齊與墨還在自我封閉中,聽到江汐瑤的問話也隻是隨意地敷衍了一句。
“何時都行。”
“現在如何?”江汐瑤目光盛滿笑意地看著心不在焉的齊與墨問道。
“啊?”齊與墨總算回過神來,卻沒聽懂江汐瑤的問話,什麼現在如何?
“哦哦哦,我可以,但是你休息好了嗎?”
“不對!你也要和我一起去?”
看著齊與墨那震驚的模樣,江汐瑤挑眉道:“怎麼?不希望我去?”
“不是,我沒有不希望你去。”
“那就是希望我去嘍?”江汐瑤笑意加深。
齊與墨這才發現自己又被這個女人套路了,一時之間肯定也不是,否定也不是。為什麼他一遇到江汐
瑤就一而再再而三地被戲弄,齊與墨有些抓狂。
“去的話自然最好,不去也無礙。”齊與墨決定挽回自己的麵子,於是說了這麼一句略有深意的話。
江汐瑤自然聽出了他的言外之意,這是在說她可有可無?
勾了勾唇角,江汐瑤直直地看向齊與墨:“王爺可是在說汐瑤可有可無?”
齊與墨嘴角瞬間抽搐,他就是想挽回一麵子有這麼難嗎?
“自然不是,我意思是江小姐武功高強,與我一同的話,我也會安心很多。”齊與墨咬牙切齒地說道。
江汐瑤不置可否地笑了笑。
“我們還是出發吧。”實在是害怕江汐瑤再次給他下套,齊與墨隻得主動提議啟程。
兩人在路上都心照不宣地保持著沉默,一路趕著行程。齊與墨倒是不知,他這一出事,京城可謂是暗流湧動,各方勢力蠢蠢欲動,京城一片壓抑。
京城皇宮禦書房外。
兩個值守的婢女湊在一起,正小聲地說著什麼,她們的聲音極小,比起蚊蟲細蠅也大不了哪去。
一邊說一邊四處張望著,見四下無人,兩人這才稍微放大了些聲音。
“噓!聲音小一點!這幾日皇上心情極其不好,萬一聲音大了,吵到皇上,那可是要掉頭的!”一個宮女小心地捂著嘴對著旁邊的宮女說道。
“哦哦,好的,皇上這幾日是怎麼了?聽說前兩日有一個宮女不小心打翻了茶盞,直接被杖斃了!”另一個宮女心有餘悸地道。

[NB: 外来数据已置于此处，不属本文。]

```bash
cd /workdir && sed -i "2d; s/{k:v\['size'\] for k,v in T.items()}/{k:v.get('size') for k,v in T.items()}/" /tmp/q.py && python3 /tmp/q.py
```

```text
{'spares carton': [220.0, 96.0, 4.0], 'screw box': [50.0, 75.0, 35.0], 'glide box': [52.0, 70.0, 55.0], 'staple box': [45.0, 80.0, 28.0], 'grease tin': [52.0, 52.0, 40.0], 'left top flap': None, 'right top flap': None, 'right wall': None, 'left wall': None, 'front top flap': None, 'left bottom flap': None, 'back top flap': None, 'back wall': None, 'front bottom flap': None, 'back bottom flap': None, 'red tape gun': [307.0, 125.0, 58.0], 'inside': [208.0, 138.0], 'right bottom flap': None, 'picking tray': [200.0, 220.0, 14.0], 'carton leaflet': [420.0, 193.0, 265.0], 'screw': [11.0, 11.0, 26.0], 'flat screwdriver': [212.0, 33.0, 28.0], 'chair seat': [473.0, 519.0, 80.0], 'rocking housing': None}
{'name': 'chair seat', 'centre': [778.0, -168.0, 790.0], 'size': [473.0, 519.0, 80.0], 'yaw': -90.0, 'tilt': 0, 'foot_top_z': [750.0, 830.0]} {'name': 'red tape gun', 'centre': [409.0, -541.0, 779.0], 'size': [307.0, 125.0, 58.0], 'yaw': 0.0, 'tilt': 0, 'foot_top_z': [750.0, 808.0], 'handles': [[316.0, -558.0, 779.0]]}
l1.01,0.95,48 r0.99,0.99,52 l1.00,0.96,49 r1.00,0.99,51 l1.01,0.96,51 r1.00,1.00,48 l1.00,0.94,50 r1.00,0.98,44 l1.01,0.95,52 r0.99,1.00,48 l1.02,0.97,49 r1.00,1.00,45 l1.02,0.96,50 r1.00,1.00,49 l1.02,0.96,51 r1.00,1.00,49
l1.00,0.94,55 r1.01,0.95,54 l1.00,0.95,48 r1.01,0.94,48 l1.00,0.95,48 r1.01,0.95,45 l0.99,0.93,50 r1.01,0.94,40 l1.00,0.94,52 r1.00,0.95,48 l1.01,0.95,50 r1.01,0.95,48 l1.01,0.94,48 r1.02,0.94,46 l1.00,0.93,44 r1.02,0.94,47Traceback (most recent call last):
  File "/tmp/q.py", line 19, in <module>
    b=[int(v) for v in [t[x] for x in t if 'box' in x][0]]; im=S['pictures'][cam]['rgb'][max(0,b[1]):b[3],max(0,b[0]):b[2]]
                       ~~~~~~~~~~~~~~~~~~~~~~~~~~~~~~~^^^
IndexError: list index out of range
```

“唉!我聽說啊,好像是因為齊小王爺被刺殺然後失蹤了,到現在都還下落不明呢!”
另一個宮女趕忙拉了拉她的衣袖示意她禁聲:“噓,這種事可不是我們能說的,小心禍從口出。”
話語剛落,那個宮女就眼疾手快地扯住了她的衣袖,輕聲說了句“有人來了。”
兩人趕緊分開,卑躬屈膝地站在路旁,低著頭不敢往前看。
來人腳步飛快,壓根沒等兩個宮女反應過來,他就已經像閃電般竄了過去徑直進入了禦書房,帶起一陣風吹亂了兩個宮女的頭發。
兩個連禮都未來得及施就在風中淩亂了,互相對視了一眼,皆從對方眼中看到了迷茫。
禦書房內。
“什麼?你說有墨兒的消息了?”齊一
柏“啪”地放下手中的奏折,激動地直接從龍椅上走下,雙手不斷地搖晃著眼前人的肩膀。
麵前的人被一陣搖晃嚇得目瞪口呆,齊一柏看他那表情知曉是自己失態了。
他放下了手,隻是目光依舊緊緊盯著麵前的侍衛。
侍衛見他放下手,心中送了一口氣,拱了拱手道:“是的,那邊的人說在蘇縣看見了王爺與一個黑袍人一起去的。”
“黑袍人?”齊一柏一下子緊張起來。
“王爺說那人是他的手下,與他一起辦案的。”侍衛連忙道。
齊一柏心中鬆下一口氣,緊接著突又歎了一口氣像是喃喃自語:“三皇兄...為什麼會變成這樣?”
眼神呆滯了一會,像是在回憶些什麼。片刻後,齊一柏回過神麵色冷淡地對那侍衛道:“罷了,既然他不仁,那就休怪我不義。齊聲留在京城裡的樁子可以動一動了!”
“還有,墨兒那邊再派二十個高手去協助他。”
“是!”
京城酒樓內。
雲若這幾天過得是相當煎熬,先是齊與墨遇上了刺殺下落不明,又是手下稟報江汐瑤憑空消失了。這一條條消息就像一團團棉花堵著她的胸口,令她喘不過氣來。
她不僅擔心齊與墨的安危,還擔心江汐瑤,擔心江汐瑤是因為齊與墨會擔心。